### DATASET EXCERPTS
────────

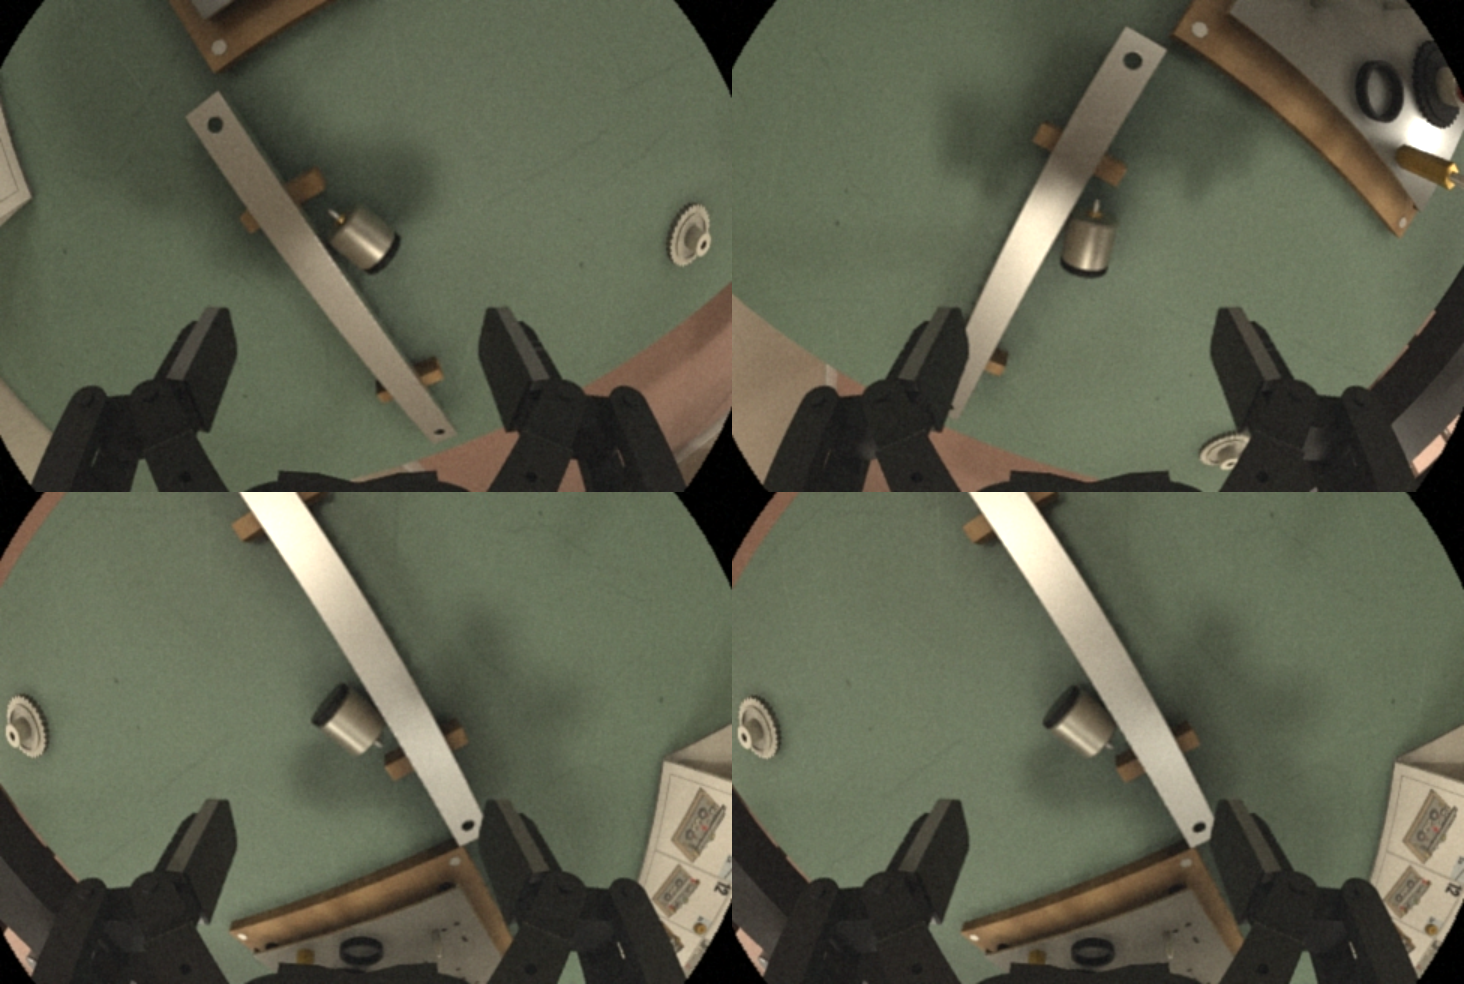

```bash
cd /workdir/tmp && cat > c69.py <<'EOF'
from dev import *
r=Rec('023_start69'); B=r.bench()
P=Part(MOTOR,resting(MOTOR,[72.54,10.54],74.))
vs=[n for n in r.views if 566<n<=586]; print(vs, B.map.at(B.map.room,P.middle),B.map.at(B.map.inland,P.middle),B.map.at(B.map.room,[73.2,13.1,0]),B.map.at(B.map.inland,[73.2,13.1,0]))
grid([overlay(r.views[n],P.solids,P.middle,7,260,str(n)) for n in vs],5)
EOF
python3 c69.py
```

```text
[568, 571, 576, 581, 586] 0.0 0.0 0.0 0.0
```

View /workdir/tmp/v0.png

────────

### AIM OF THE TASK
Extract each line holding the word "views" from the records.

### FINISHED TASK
vs=[n for n in r.views if 566<n<=586]; print(vs, B.map.at(B.map.room,P.middle),B.map.at(B.map.inland,P.middle),B.map.at(B.map.room,[73.2,13.1,0]),B.map.at(B.map.inland,[73.2,13.1,0]))
grid([overlay(r.views[n],P.solids,P.middle,7,260,str(n)) for n in vs],5)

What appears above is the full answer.